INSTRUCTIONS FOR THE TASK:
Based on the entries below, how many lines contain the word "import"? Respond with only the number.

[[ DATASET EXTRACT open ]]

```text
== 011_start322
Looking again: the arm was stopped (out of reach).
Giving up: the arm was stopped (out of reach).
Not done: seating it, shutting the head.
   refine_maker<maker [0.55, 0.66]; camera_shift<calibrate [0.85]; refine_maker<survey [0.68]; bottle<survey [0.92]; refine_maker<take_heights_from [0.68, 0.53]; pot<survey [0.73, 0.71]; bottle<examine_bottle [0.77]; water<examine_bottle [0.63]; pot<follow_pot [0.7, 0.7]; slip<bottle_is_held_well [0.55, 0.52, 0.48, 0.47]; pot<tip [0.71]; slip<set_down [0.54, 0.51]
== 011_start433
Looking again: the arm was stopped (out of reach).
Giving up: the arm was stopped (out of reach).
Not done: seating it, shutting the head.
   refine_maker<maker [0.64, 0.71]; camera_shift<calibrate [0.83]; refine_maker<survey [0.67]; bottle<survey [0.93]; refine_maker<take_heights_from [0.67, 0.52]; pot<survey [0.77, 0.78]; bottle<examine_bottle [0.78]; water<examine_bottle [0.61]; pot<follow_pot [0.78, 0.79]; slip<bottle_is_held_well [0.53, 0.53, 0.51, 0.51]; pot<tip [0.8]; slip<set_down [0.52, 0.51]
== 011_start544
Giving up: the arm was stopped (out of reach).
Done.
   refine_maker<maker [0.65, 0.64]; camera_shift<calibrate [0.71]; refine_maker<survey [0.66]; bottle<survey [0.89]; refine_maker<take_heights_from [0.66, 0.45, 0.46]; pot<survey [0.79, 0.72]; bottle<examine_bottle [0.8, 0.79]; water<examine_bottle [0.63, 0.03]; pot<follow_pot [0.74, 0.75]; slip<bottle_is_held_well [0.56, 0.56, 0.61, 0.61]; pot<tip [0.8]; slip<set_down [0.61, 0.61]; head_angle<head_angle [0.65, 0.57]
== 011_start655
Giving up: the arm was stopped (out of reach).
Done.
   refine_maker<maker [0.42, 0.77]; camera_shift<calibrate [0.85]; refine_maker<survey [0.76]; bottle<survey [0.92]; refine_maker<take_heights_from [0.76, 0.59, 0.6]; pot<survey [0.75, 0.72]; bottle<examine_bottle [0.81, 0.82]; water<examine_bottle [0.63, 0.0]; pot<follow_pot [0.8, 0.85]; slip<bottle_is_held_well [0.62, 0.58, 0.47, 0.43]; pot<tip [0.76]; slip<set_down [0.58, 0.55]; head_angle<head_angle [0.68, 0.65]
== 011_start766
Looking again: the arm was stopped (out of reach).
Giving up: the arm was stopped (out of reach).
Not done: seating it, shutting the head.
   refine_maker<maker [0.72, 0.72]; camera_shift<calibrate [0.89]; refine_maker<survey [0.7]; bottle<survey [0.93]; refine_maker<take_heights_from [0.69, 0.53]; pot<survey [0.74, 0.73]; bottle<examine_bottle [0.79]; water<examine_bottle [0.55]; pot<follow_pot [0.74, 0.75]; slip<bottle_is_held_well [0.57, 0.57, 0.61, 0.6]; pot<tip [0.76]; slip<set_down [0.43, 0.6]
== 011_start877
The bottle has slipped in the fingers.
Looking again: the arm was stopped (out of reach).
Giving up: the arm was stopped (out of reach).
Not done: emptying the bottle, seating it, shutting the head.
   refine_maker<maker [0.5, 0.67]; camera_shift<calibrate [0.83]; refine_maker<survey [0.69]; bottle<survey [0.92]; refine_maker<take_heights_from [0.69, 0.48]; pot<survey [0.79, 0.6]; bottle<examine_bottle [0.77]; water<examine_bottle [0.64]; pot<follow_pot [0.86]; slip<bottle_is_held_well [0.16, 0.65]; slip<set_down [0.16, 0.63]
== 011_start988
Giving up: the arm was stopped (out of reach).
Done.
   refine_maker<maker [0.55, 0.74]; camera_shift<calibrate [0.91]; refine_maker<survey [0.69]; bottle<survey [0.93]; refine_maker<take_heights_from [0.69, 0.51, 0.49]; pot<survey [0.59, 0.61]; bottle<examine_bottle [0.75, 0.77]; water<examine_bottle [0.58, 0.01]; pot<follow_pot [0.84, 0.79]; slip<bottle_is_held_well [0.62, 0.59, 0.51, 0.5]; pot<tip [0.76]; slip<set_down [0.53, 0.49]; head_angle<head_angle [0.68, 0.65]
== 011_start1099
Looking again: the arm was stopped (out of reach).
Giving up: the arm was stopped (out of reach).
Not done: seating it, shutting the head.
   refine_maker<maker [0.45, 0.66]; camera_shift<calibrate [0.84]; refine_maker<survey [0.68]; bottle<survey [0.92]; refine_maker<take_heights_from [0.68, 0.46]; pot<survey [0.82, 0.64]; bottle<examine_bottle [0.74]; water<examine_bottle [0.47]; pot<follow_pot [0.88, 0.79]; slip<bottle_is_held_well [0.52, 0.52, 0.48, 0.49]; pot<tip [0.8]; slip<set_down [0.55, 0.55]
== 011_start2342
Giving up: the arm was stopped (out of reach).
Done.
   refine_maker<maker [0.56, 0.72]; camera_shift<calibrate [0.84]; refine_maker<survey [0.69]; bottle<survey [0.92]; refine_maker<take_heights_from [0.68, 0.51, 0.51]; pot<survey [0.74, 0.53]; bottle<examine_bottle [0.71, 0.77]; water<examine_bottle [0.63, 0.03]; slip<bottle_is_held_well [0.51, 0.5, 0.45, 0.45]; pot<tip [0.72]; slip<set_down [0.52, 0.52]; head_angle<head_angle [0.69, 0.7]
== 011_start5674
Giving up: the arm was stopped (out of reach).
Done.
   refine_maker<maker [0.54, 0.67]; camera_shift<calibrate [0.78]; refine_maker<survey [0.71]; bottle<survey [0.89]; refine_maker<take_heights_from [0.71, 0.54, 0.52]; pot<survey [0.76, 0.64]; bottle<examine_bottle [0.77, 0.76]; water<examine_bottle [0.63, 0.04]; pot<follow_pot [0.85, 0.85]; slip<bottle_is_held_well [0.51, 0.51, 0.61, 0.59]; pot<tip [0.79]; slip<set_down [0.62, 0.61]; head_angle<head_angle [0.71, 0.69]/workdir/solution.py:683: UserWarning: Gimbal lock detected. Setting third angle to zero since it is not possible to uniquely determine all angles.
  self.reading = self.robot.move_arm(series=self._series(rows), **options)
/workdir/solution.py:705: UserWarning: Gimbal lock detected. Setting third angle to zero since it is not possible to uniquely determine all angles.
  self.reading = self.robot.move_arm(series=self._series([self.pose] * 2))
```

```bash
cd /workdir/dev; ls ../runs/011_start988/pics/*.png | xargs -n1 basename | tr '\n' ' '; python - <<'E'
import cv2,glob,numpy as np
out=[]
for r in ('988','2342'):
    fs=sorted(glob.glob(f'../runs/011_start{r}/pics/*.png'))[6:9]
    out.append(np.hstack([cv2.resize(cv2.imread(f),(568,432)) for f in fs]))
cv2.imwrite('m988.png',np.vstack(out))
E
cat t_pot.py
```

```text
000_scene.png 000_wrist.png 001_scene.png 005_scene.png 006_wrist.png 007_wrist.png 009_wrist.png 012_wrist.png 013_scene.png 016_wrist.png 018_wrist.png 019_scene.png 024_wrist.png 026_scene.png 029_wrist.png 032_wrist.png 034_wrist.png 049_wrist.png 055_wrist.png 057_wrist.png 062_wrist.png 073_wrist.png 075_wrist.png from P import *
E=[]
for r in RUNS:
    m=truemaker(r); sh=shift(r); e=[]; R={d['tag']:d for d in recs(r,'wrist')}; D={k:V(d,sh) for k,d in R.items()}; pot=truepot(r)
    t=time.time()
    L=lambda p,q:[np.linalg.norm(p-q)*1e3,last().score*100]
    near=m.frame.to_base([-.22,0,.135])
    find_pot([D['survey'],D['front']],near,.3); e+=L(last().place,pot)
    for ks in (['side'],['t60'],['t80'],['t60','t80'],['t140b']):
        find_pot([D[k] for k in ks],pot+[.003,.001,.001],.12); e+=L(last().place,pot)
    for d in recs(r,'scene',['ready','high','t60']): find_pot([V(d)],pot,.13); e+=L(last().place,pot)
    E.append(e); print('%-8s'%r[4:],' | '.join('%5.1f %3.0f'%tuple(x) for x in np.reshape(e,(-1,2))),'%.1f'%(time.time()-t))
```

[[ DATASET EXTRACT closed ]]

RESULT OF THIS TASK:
2